Up to this point, we've been talking about chained hashing, which is one of many different strategies for building a hash table. As a reminder, chained hashing kinda sorta looks like a clothing dresser - each bucket (drawer) can hold multiple items, and when you do a lookup you check all of those items.

However, this isn't the only way to build a hash table. There's another family of hash tables that use a strategy called open addressing. The basic idea behind open addressing is to store an array of slots, where each slot can either be empty or hold exactly one item.

In open addressing, when you perform an insertion, as before, you jump to some slot whose index depends on the hash code computed. If that slot is free, great! You put the item there, and you're done. But what if the slot is already full? In that case, you use some secondary strategy to find a different free slot in which to store the item. The most common strategy for doing this uses an approach called linear probing. In linear probing, if the slot you want is already full, you simply shift to the next slot in the table. If that slot is empty, great! You can put the item there.

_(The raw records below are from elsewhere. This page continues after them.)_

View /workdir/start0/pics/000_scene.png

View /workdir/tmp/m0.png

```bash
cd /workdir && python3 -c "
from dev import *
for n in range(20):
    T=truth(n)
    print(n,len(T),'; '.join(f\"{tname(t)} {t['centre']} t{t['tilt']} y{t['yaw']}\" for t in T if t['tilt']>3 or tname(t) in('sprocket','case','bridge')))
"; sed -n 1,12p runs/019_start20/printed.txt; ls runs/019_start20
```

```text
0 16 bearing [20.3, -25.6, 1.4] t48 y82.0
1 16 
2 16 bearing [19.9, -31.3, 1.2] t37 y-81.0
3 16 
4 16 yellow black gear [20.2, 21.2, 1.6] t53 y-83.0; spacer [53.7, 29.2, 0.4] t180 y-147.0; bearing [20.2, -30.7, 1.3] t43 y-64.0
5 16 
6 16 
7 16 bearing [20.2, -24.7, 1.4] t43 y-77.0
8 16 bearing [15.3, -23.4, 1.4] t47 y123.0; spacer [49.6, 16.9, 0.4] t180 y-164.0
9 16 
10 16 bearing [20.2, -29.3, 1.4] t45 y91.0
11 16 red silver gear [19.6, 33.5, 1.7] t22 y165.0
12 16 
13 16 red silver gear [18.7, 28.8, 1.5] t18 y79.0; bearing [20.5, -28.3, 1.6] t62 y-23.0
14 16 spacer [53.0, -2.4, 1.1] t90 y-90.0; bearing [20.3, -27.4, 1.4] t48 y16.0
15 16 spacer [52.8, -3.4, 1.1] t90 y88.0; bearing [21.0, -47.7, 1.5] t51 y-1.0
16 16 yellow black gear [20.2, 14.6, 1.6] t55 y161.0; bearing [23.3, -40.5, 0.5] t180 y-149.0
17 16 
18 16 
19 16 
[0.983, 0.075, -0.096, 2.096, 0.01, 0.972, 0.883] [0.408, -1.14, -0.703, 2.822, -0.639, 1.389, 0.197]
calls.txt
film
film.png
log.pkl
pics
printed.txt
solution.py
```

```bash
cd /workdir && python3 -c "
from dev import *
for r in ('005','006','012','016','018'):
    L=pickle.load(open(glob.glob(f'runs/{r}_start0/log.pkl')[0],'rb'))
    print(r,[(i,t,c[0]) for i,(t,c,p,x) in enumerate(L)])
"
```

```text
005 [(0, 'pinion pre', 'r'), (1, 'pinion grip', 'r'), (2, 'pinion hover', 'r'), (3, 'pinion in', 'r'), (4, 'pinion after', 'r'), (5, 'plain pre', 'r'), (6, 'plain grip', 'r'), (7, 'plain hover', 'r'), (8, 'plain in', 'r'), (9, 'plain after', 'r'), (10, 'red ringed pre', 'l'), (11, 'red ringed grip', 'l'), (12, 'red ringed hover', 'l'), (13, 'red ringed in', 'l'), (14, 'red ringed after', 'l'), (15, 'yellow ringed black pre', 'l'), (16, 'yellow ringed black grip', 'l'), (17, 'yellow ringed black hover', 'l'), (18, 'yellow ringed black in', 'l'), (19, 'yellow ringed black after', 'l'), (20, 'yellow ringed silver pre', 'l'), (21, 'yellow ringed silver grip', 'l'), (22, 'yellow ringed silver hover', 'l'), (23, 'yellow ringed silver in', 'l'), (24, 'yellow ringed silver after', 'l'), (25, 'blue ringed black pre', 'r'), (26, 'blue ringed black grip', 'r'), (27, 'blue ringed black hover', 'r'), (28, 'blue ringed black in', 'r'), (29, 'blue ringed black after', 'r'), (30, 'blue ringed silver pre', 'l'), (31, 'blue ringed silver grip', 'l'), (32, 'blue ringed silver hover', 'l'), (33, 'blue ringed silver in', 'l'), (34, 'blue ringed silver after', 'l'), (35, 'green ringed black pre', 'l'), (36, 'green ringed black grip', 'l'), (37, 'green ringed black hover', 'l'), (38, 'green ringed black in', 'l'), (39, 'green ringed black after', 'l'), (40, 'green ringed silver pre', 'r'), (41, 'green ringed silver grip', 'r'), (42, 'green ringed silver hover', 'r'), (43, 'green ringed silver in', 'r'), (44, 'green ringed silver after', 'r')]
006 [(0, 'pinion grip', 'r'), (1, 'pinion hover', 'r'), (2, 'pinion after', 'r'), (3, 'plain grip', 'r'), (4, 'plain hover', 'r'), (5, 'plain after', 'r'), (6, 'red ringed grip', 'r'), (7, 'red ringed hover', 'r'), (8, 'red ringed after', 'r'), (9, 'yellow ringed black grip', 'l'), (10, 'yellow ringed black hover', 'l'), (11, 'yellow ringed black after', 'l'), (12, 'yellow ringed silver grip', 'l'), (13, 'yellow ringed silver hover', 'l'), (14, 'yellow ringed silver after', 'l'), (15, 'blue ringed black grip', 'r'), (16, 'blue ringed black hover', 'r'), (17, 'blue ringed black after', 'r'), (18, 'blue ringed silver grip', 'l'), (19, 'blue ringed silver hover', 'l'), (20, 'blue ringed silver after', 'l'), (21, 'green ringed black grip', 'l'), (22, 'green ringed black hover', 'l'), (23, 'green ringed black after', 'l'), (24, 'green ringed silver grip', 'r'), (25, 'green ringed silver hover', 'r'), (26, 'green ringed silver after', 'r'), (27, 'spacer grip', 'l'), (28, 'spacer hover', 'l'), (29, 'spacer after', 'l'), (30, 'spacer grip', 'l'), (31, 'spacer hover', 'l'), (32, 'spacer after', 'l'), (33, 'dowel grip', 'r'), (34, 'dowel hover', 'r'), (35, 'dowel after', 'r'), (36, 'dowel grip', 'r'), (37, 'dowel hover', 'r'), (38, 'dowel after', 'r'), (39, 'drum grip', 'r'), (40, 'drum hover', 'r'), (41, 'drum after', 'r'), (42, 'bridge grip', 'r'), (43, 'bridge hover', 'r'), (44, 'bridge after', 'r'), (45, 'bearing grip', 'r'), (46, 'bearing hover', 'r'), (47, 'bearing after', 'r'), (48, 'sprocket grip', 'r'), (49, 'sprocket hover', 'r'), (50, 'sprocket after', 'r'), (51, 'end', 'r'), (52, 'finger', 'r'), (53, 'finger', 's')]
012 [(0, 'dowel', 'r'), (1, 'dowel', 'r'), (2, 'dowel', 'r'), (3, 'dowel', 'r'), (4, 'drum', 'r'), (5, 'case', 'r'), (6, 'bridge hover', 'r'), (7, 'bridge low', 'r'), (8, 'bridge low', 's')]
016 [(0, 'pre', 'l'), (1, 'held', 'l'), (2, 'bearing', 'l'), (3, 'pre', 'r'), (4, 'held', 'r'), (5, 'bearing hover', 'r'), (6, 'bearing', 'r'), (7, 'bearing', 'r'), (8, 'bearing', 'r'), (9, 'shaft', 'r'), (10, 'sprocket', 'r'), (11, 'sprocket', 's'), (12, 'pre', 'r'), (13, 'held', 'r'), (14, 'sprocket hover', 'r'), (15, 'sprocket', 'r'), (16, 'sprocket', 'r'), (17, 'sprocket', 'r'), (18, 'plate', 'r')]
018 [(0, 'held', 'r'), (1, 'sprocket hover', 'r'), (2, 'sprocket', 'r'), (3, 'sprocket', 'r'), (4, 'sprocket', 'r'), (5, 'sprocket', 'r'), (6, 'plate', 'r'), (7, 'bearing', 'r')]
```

But if that slot is full, you then move to the next slot in the table, etc. (If you hit the end of the table, just wrap back around to the beginning).

Linear probing is a surprisingly fast way to build a hash table. CPU caches are optimized for locality of reference, so memory lookups in adjacent memory locations tend to be much faster than memory lookups in scattered locations. Since a linear probing insertion or deletion works by hitting some array slot and then walking linearly forward, it results in few cache misses and ends up being a lot faster than what the theory normally predicts. (And it happens to be the case that the theory predicts it's going to be very fast!)

Another strategy that's become popular recently is cuckoo hashing. I like to think of cuckoo hashing as the "Frozen" of hash tables. Instead of having one hash table and one hash function, we have two hash tables and two hash functions. Each item can be in exactly one of two places - it's either in the location in the first table given by the first hash function, or it's in the location in the second table given by the second hash function. This means that lookups are worst-case efficient, since you only have to check two spots to see if something is in the table.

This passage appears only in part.